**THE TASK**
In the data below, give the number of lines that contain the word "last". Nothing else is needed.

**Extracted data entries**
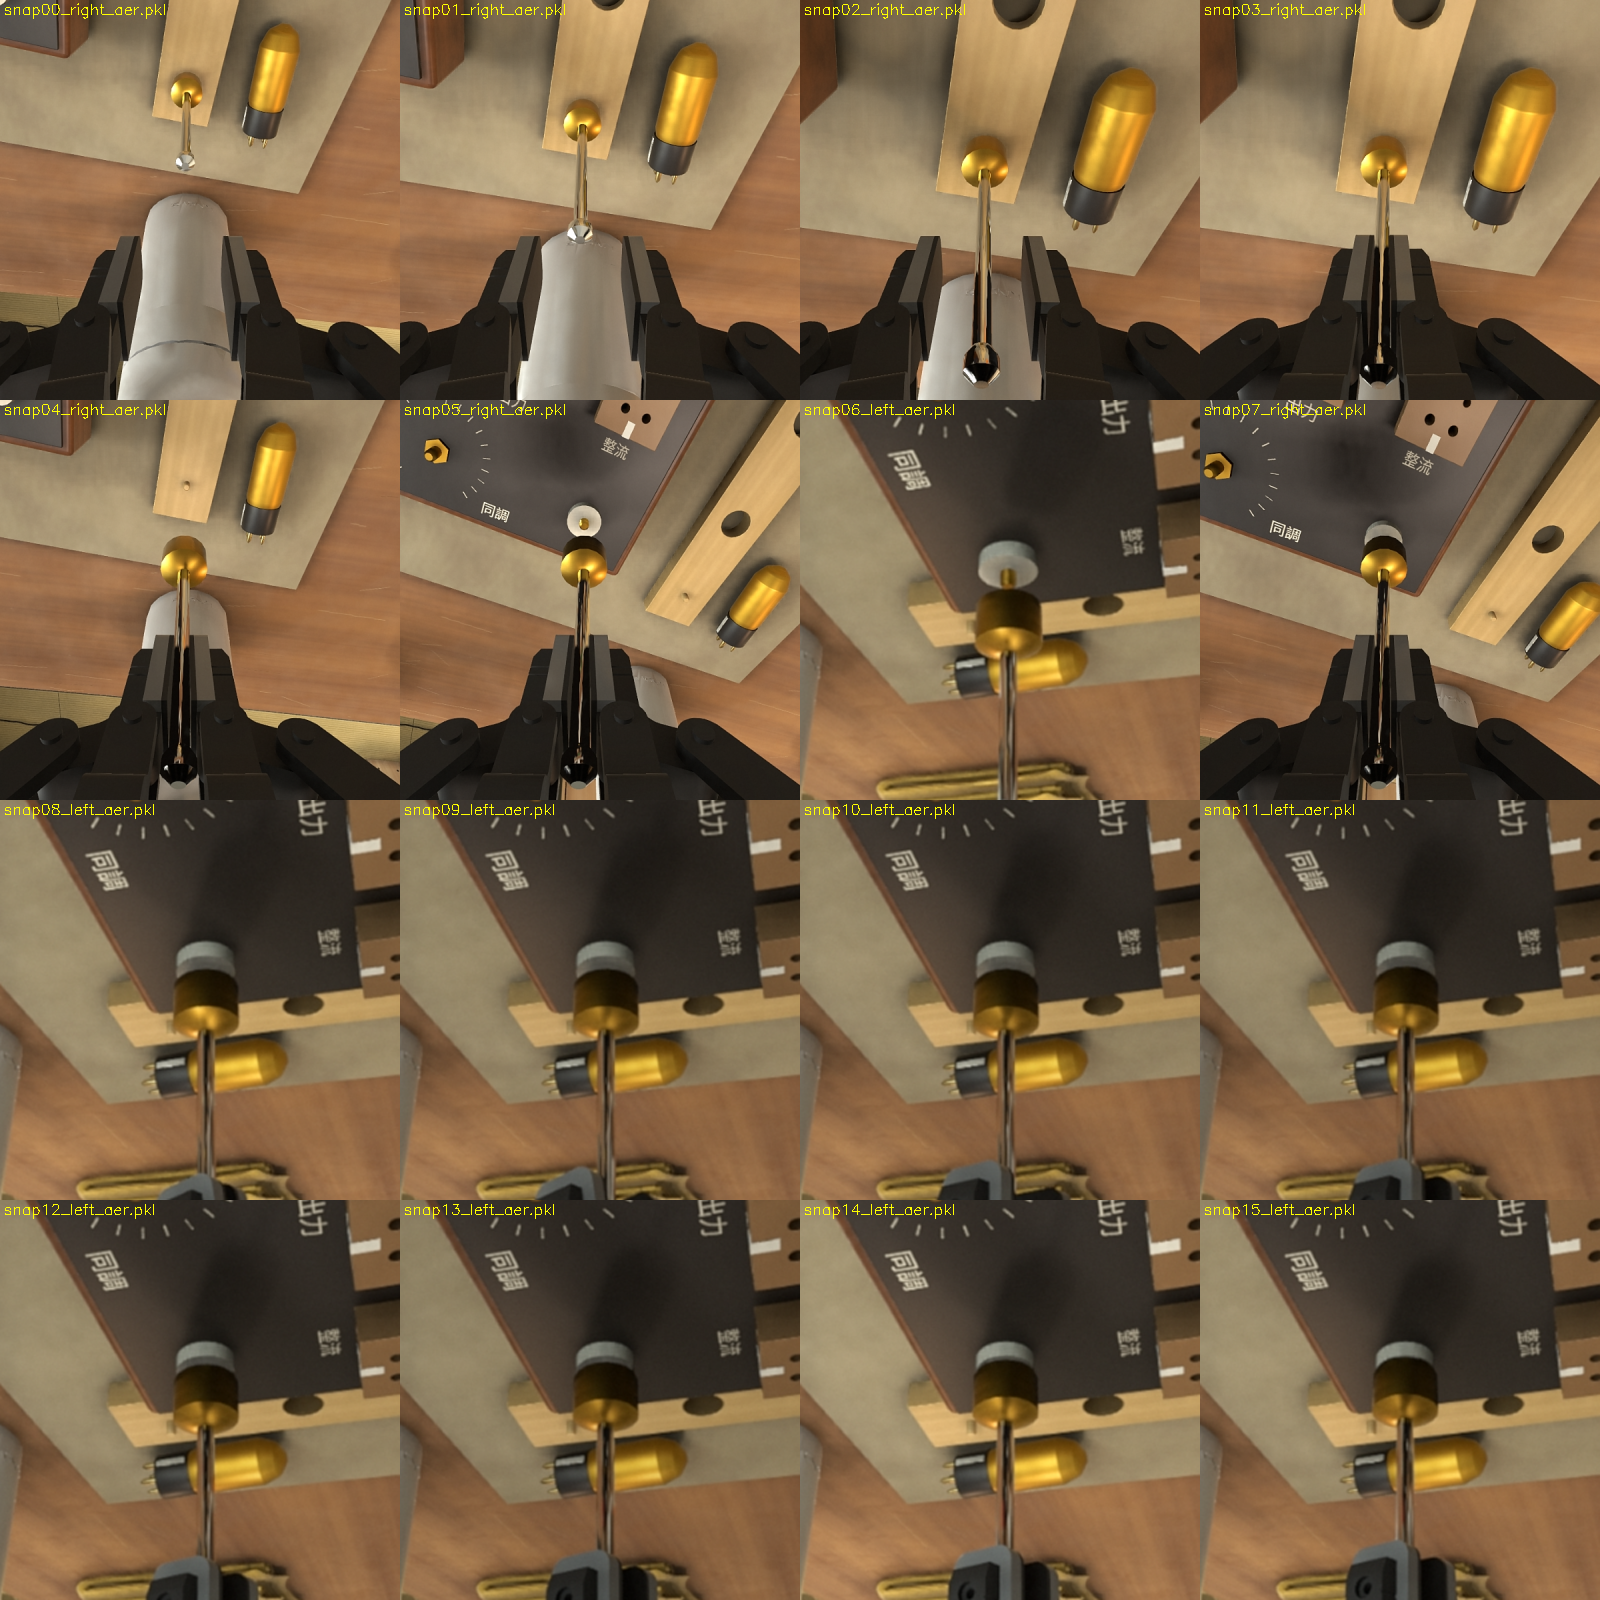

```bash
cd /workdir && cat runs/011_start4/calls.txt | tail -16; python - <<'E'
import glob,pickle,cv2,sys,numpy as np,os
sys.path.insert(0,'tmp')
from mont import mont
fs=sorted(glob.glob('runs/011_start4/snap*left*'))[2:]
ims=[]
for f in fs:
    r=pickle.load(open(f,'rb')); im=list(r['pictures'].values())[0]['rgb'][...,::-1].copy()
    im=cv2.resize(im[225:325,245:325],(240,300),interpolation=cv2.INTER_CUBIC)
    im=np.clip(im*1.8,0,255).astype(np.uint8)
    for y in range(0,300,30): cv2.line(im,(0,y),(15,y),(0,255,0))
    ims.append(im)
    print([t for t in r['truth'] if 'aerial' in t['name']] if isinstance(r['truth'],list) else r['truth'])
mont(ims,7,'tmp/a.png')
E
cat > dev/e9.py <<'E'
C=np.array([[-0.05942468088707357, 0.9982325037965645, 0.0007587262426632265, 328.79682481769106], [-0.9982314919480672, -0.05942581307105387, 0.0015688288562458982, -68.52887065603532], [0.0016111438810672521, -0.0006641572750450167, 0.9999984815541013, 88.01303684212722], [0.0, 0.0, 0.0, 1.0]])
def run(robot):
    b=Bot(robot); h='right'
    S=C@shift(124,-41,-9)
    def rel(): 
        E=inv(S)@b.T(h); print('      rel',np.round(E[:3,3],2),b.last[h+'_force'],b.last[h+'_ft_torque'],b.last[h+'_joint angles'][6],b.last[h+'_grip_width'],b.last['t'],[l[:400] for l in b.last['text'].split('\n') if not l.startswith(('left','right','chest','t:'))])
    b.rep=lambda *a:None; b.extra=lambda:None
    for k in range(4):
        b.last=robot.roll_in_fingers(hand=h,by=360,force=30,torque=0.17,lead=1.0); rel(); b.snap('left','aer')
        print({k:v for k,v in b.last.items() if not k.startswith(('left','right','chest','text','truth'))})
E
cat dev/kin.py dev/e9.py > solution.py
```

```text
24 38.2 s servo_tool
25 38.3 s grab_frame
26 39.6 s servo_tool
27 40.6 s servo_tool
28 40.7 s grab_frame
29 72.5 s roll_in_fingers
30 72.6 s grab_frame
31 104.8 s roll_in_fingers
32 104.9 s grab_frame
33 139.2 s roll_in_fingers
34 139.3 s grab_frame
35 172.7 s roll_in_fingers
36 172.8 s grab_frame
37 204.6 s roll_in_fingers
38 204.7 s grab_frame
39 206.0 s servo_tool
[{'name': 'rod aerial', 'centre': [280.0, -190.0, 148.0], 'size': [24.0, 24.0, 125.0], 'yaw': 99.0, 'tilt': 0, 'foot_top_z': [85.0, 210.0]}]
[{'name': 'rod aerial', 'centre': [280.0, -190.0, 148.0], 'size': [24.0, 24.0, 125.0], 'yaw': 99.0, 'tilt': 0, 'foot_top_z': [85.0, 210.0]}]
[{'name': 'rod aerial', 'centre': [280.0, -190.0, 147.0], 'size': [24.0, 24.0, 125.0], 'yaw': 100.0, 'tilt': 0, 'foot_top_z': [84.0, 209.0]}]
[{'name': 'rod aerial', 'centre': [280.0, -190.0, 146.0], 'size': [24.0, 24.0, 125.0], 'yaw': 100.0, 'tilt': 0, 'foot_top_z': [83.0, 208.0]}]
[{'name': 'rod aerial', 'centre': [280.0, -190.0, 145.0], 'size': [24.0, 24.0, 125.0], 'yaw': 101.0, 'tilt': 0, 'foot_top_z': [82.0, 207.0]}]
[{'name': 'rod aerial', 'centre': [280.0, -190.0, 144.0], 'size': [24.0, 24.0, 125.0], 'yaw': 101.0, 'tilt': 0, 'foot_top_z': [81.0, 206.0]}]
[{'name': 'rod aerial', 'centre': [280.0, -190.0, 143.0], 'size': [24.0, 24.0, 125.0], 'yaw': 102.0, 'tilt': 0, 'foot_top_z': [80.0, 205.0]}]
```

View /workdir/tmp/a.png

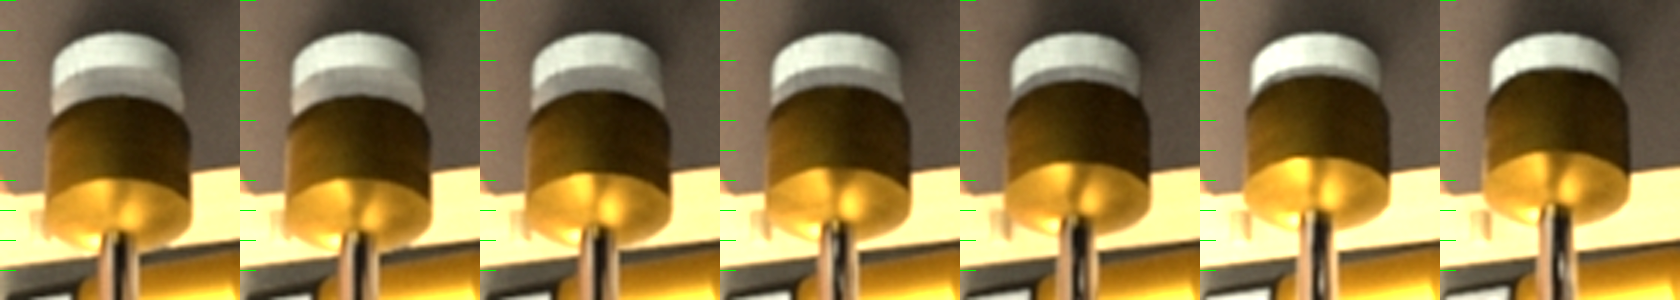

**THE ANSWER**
3